Il étendit la main au milieu du groupe de femmes, et dit majestueusement :
— Je le jure.
Toutes les femmes répétèrent le serment, à l’exception de Mesdames, qui s’étaient éclipsées.
— Maintenant c’est fini, dit le duc ; quand une fois on a fait serment dans les conjurations, on ne fait plus rien.
— Oh ! quelle fureur, quand elle se trouvera seule au salon, s’écria madame de Grammont.
— Hum ! le roi nous exilera bien un peu, dit Richelieu.
— Eh ! duc, s’écria madame de Guéménée, que deviendra la cour, si l’on nous exile ?

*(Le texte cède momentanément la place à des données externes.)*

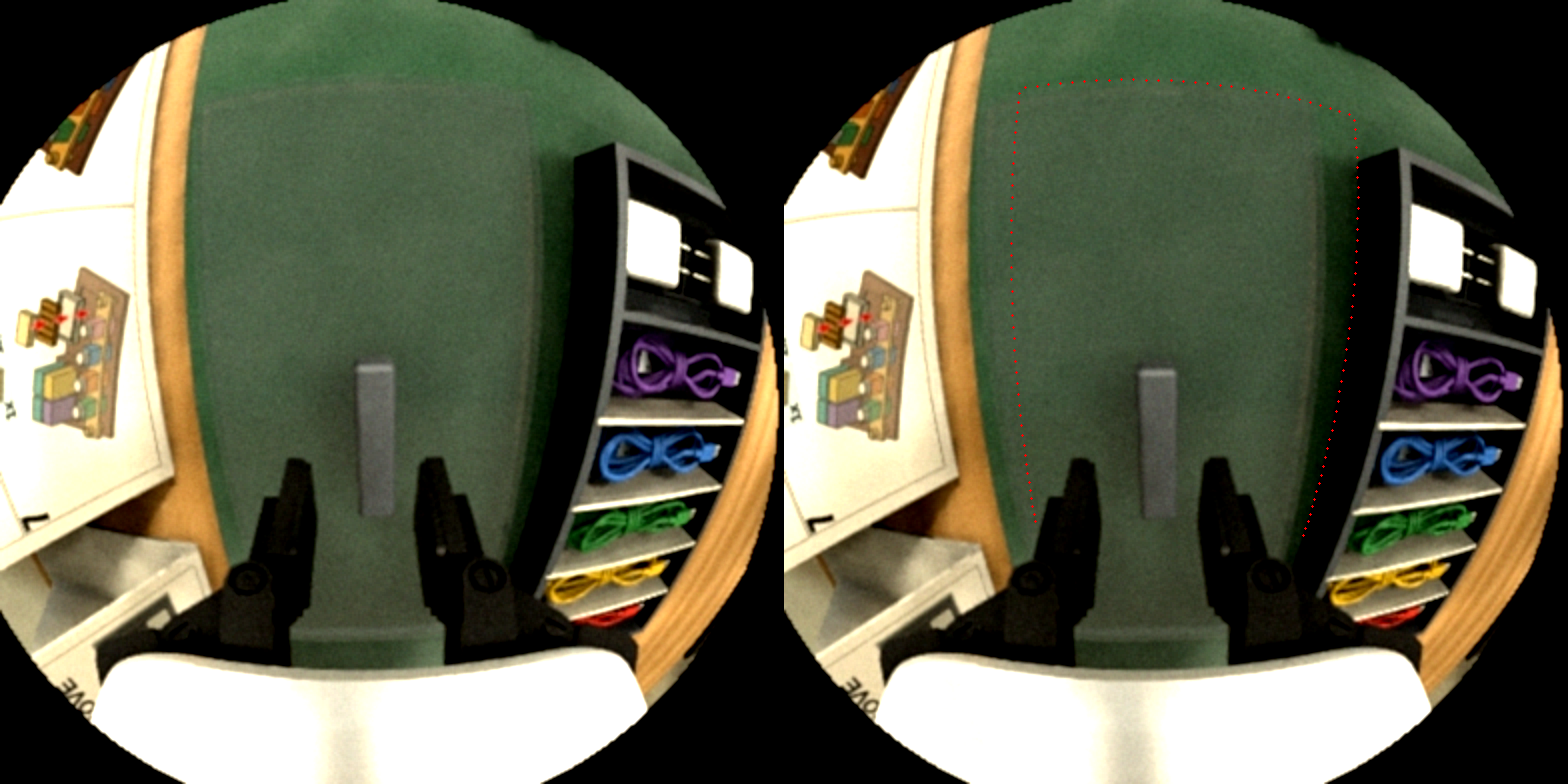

— N’attend-on pas Sa Majesté danoise ? que lui montrera-t-on ? N’attend-on pas Son Altesse la dauphine ? à qui la montrera-t-on ?
— Et puis, on n’exile pas toute une cour ; on choisit.
— Je sais bien que l’on choisit, dit Richelieu, et même je suis chanceux, moi, l’on me choisit toujours ; on m’a déjà choisi quatre fois, car, de bon compte, j’en suis à ma cinquième conspiration, mesdames.
— Bon ! ne croyez pas cela, duc, dit madame de Grammont ; ce sera moi que l’on sacrifiera.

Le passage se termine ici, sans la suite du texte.